The United States is experiencing spikes in every facet of the housing crisis, from homelessness to rental rates to home prices. The Housing Lab searches for solutions that can support system-wide change. “When housing news is so often demoralizing, the Housing Lab brings sparks of hope,” said Terner Housing Innovations Lab CEO Ben Metcalf. “In the accelerator, a rare blend of housing innovators bring lived experience, advocacy, and tenure in the public and private sector to tackle bottlenecks in housing systems that can have an outsized impact on entrenched problems.”
As part of a three-year collaboration between the Housing Lab and the Wells Fargo Foundation, the 2023 cohort continues a focus on furthering organizations and businesses that support sustainability and resiliency through housing construction, including innovations in carbon reduction and energy efficiency.
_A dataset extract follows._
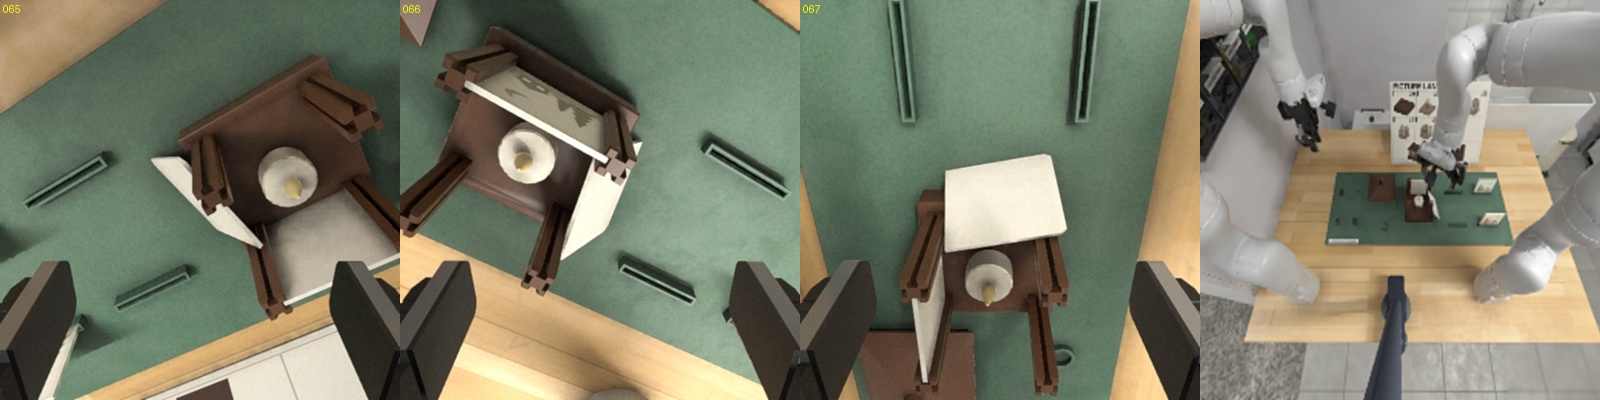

Founded four years ago, The Housing Lab has previously worked with 17 ventures, nearly two-thirds of which have been led by people of color. Past ventures have gone on to raise over $400 million and improve outcomes for more than 50,000 people looking to find housing, pay a mortgage, or build credit. The Housing Lab is unique among accelerator programs in that it works with a variety of organizations and models—including housing developers, nonprofits, venture-backed companies, and programs of existing organizations—all of which have thrived after participating in the program.
Additional information on the five ventures selected for the 2023 Cohort
- A New Way of Life Reentry Project (Los Angeles, CA) - Facilitates the reentry of formerly incarcerated women by providing housing and services through their Sisterhood Alliance for Freedom and Equality (SAFE) Housing Network. The network has developed 41 SAFE homes across 18 U.S. states and three sites in Africa.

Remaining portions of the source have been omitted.